Tillerson will skip his first meeting with NATO’s foreign ministers, amid growing anger over the Trump administration’s closeness to Moscow. Tillerson, the former ExxonMobil executive, received the Friendship Award from Russian president Vladimir Putin in 2013.
He will not attend a meeting of NATO foreign ministers in April but will travel to Russia, the US State Department has confirmed. “In April [Tillerson] will travel to a meeting of the G7 in Italy and then on to meetings in Russia,” the State Department statement confirmed.
Reuters broke the news that Tillerson will not attend the NATO meeting, but meet instead with Chinese president Xi Jinping at President Trump’s Mar-a-Lago resort. Tillerson met with Xi last weekend in Beijing to discuss the growing threat from North Korea’s nuclear ambitions.
The US Secretary of State has already questioned the wisdom of sanctions against Russia that he said could harm American businesses. The Trump administration also recently declared that Germany “owes vast sums of money to NATO”.
The North Atlantic Treaty Organisation was created in 1949 to serve as a bulwark against the Soviet Union, which no longer exists and that has deprived its supporters of a raison d’etre.
The decisions to skip the NATO meeting and to visit Moscow are therefore feeding resentment in anti-Russian US Democratic as well as Republican circles. “It feeds this narrative that somehow the Trump administration is playing footsy with Russia,” one former US official who spoke on condition of anonymity, told the Guardian.
“If reporting is accurate, Donald Trump’s Administration is making a grave error that will shake the confidence of America’s most important alliance and feed the concern that this administration simply too cozy with Vladimir Putin,” a ranking Democrat on the House Foreign Affairs Committee, said in a statement.
“I cannot fathom why the Administration would pursue this course except to signal a change in American foreign policy that draws our country away from western democracy’s most important institutions and aligns the United States more closely with the autocratic regime in the Kremlin.”
Another ranking member of the House intelligence committee, also expressed his outrage: “I have to hope that that story is not true. We’ve already sent a terrible message to NATO. The only message frankly that has gotten through from this administration to NATO is not that we support you, not that we value you or thank our NATO allies for coming to our assistance in Afghanistan and Iraq where NATO soldiers have stood by, fought by and died with our own troops, but rather pay up. That’s the only message we’ve delivered.”
Unhinged Democratic Representative Jackie Speier likened Russian President Vladimir Putin to a tarantula in “the middle of a spiderweb” who is “entrapping many people to do his bidding to engage with him”.
She also called Russia’s alleged election hacking an “act of war” despite a glaring lack of evidence.
Meanwhile the president of Germany’s Federal Intelligence Service Bruno Kahl claimed that it is Moscow who is responsible for militarisation of Europe. The Russian military threat has grown, and it cannot be regarded just as defense against the West, Kahl said recently.

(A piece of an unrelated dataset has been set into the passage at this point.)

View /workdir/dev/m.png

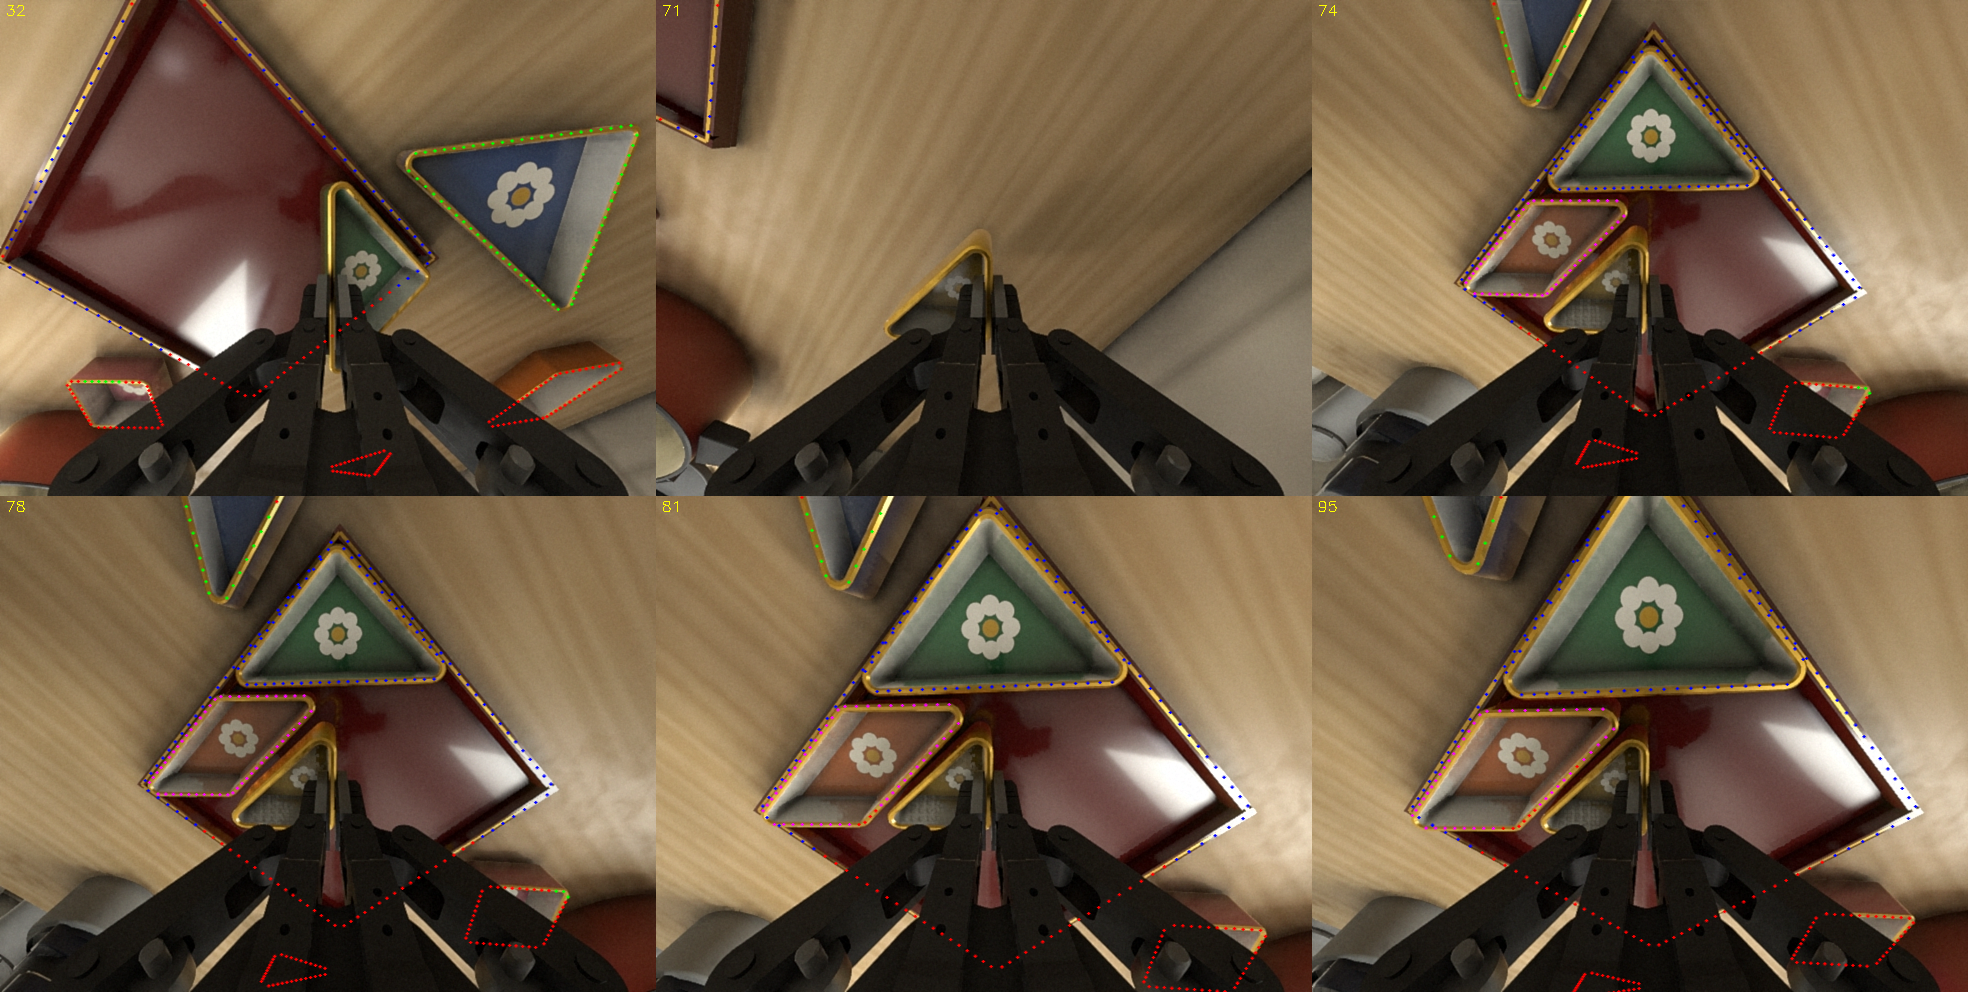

“The Russian threat has grown. Therefore, we take it very seriously. This is not only a propaganda threat, it is the return of the entire topic of conventional weapons to the agenda,” Kahl told Spiegel magazine. He added that Russia has seriously increased its presence on the western border.
“Russia doubled its military power on the western border. This is not just Iskanders. There are many flying vehicles in the Crimean region, conventional armed forces. All this can not be regarded as a defense from the West. This should be seen as a potential threat,” Kahl said.
But NATO has planned the deployment of no less than four multinational battalions in the Baltic states and Poland by June 2017. NATO has been steadily building its military presence in Central and Eastern Europe ever since 2014, using alleged “Russian aggression” as a pretext.
Around 4 000 NATO troops with tanks, armored vehicles, air support and high-tech intelligence centers will be arriving in Poland, Latvia, Lithuania and Estonia.
Russia has repeatedly voiced its concern over the increased number of NATO troops near its borders. “The alliance is known to have deployed hundreds of military bases along the rather big perimeter around Russia. The real increase in the number of NATO troops in countries neighboring Russia through permanent rotation of contingents as well as the lack of the constructive dialogue with us urge Russia to take serious retaliatory steps,” Russia’s Ambassador to Lithuania Alexander Udaltsov said in February.
Apart from the buildup on its borders, Moscow is also concerned by the new US ground-based missile defense system in Eastern Europe and increased presence of NATO vessels in the Black Sea.
In February, Russian President Vladimir Putin blamed NATO for endangering international peace by trying to provoke a conflict with Moscow through its “newly-declared official mission to deter Russia”.